Jakarta – BNPT sebagai leading sector dalam penanggulangan terorisme tidak henti menjalin koordinasi antaraparat penegak hukum yang menangani perkara tindak pidana terorisme. Semakin hari, kerja sama lintas sektoral yang terus diupayakan sejak awal berdirinya BNPT kian erat terjalin khususnya dengan Direktorat Jenderal Pemasyarakatan Kementerian Hukum dan HAM RI yang bertanggung jawab secara langsung dalam penanganan narapidana terorisme.

Senin (24/10) siang Kepala BNPT, Komjen Pol. Suhardi Alius, M.H., menerima kunjungan Direktur Jenderal Pemasyarakatan Kemenkumham, Sri Puguh Budi Utami, Bc.IP., M.Si., di salah satu Gedung Kementerian, Jakarta. Pertemuan ini juga dihadiri oleh jajaran pejabat terkait dari lingkungan BNPT yaitu Deputi Bidang Penindakan dan Pembinaan Kemampuan, Irjen. Pol. Drs. Budiono Sandi, M.Hum., Direktur Deradikalisasi, Prof. Dr. Irfan Idris, M.A., dan Direktur Penegakan Hukum, Brigjen Pol. Eddy Hartono, S.Ik, M.H.

Dalam pertemuan ini dibahas terkait proses penempatan dan upaya-upaya intervensi khusus dalam pembinaan napiter serta peningkatan fasilitas keamanan di lapas-lapas high risk. Dibahas pula terkait kesejahteraan dan keamanan kepala lapas maupun petugasnya.

“Berbagai isu permasalahan telah kita bahas bersama dalam pertemuan ini beserta solusi dan treatment untuk menghadapinya. Sekarang ada lapas baru di Karanganyar, Nusakambangan, contohnya, kita sedang memetakan dan melakukan asesmen siapa yang harus kita tempatkan disana dan apa dampak penempatan tersebut,” ungkap Komjen Pol. Suhardi Alius, M.H.

Sri Puguh Budi Utami menambahkan bahwa komitmen untuk menjalin sinergi dengan BNPT dapat membantu mereduksi hambatan dalam proses pengawasan dan pendampingan WBP terorisme. Terlebih dijelaskan bahwa ada perhatian khusus untuk memindahkan narapidana tindak terorisme di lapas resiko tinggi salah satunya karena dinilai memiliki kemampuan untuk mempengaruhi orang lain dengan paham radikal bahkan bisa membuat jaringan baru meski berada di dalam sel tahanan.

“Terorisme merupakan kasus serius, pasti penanganannya juga harus khusus.
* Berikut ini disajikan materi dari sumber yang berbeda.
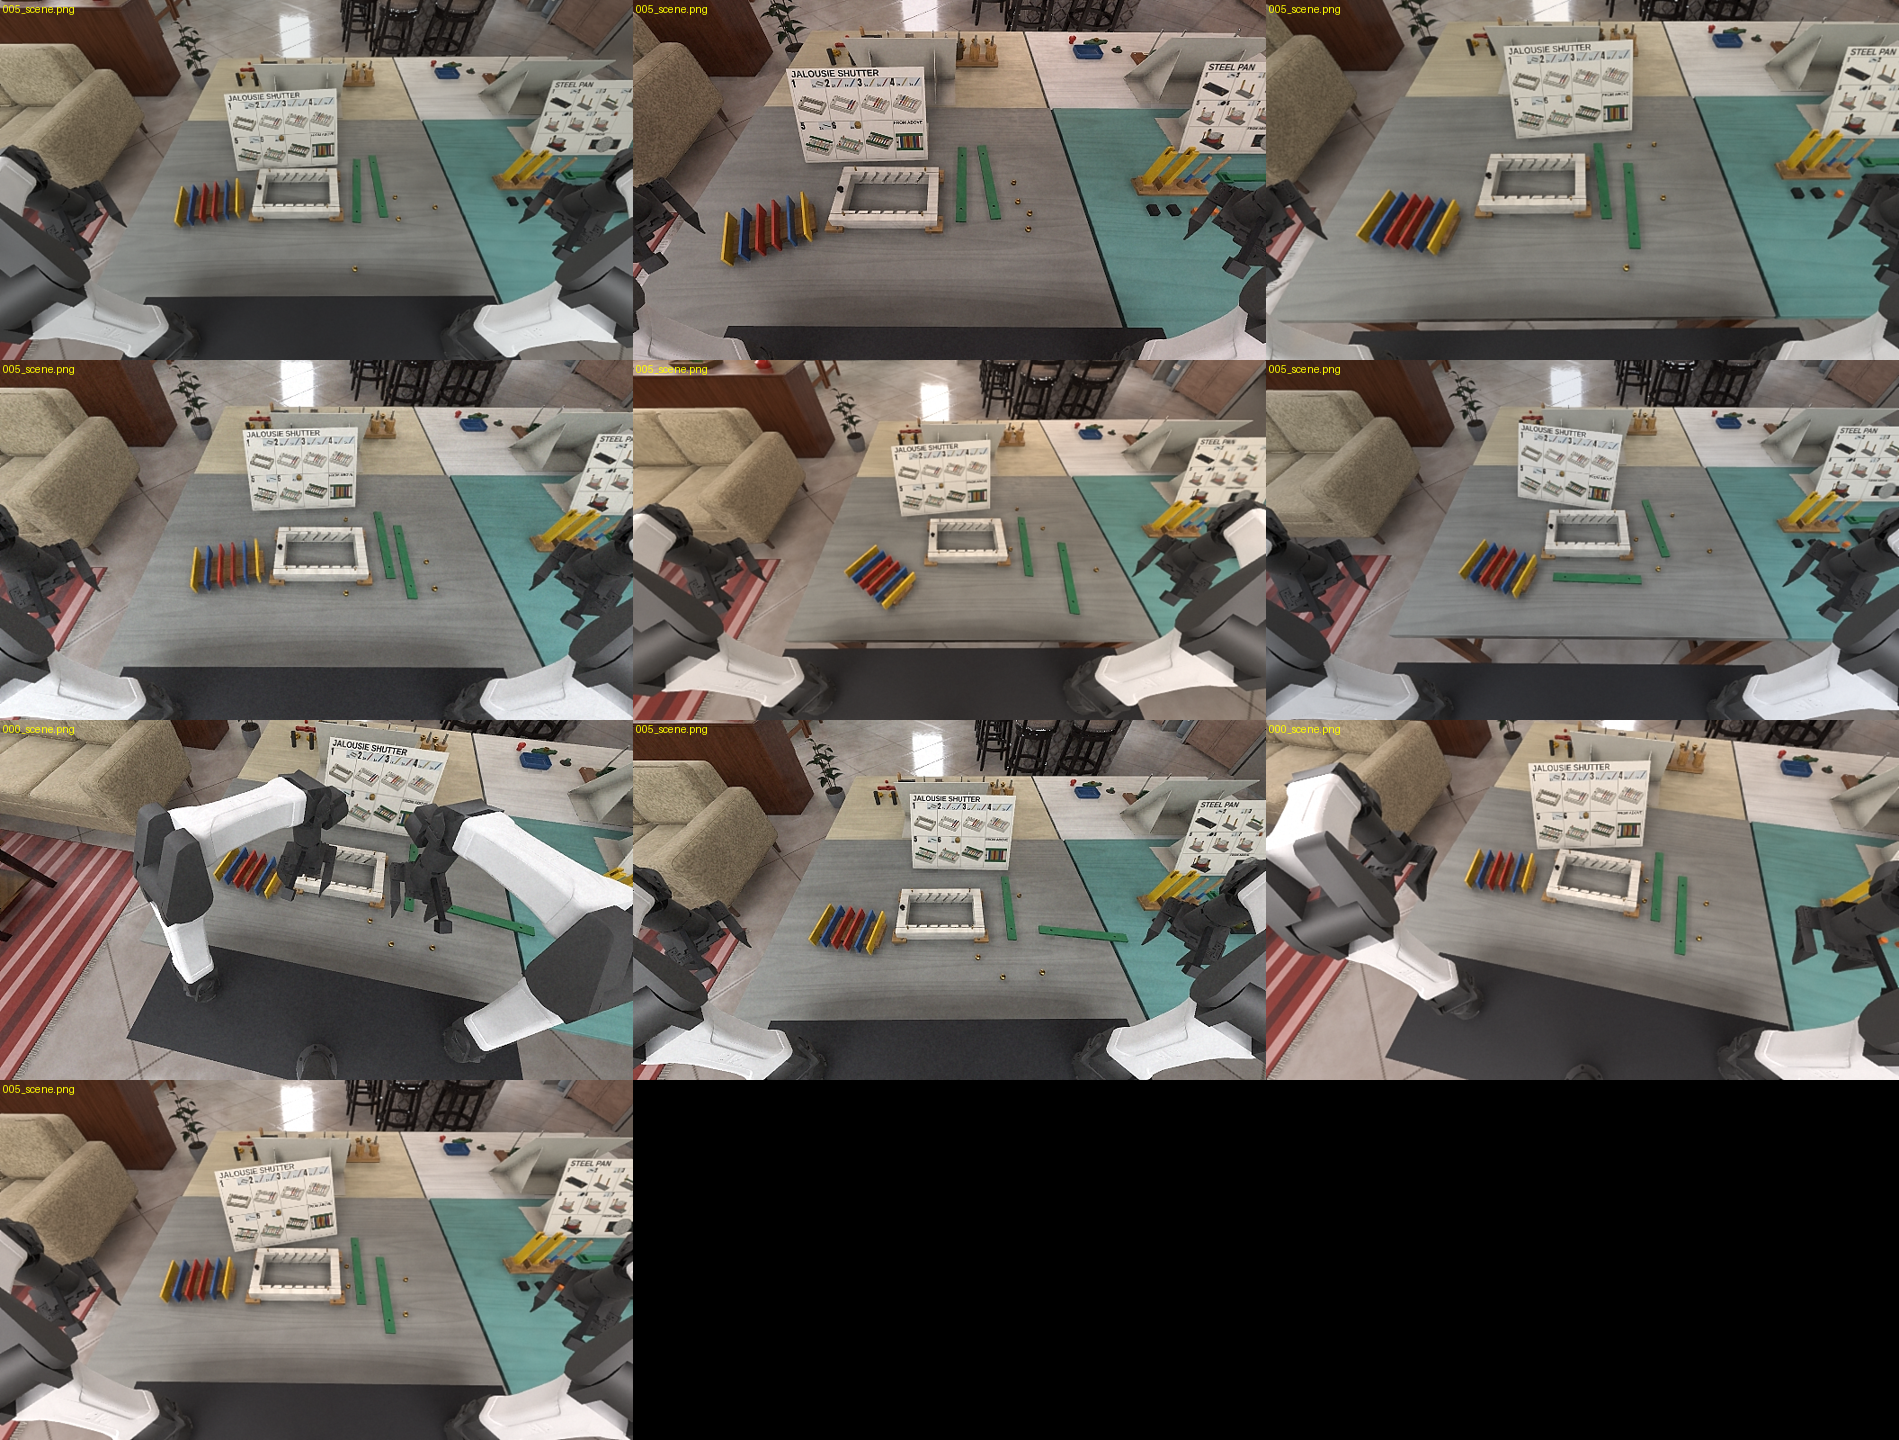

Intervensi yang dilakukan juga khusus tentunya, inilah mengapa kami berkoordinasi secara intensif dengan BNPT dan jajaran karena mengetahui profiling awal, selanjutnya pembinaan kami lakukan agar tepat sasaran. Jangan bicara jumlah, tapi ketika yang kita hadapi adalah (napiter) yang sangat punya pengaruh, akan berdampak signifikan, tidak hanya kepada warga binaan lain namun juga petugas kami di lapangan. Kita harus perkuat sinergitas ini dalam rangka mencegah terjadinya hal-hal yang tidak kita inginkan, khususnya berbagai gangguan keamanan dan ketertiban di dalam maupun dari luar lapas,” imbuh Dirjen PAS.

Dalam pertemuan kali ini, Dirjen PAS juga berkesempatan untuk memperkenalkan beberapa pejabat yang menempati posisi baru akibat rotasi kepemimpinan di dalam Ditjen PAS untuk memudahkan kerja sama dan komunikasi dengan BNPT kedepannya. Kepala BNPT berharap kepada para pejabat baru tersebut untuk mengupayakan komunikasi yang lebih intensif tanpa perlu dibebani oleh birokrasi agar koordinasi berjalan optimal dan mempercepat penyelesaian masalah.

“Pejabat-pejabat baru ini diharapkan bisa melanjutkan apa yang telah kita rintis dan saling memberikan masukan terkait dinamika yang sedang terjadi di tengah Ditjen PAS dengan BNPT khususnya menghadapi permasalahan warga binaan pemasyarakatan yang ada di lapas-lapas,” harap Kepala BNPT.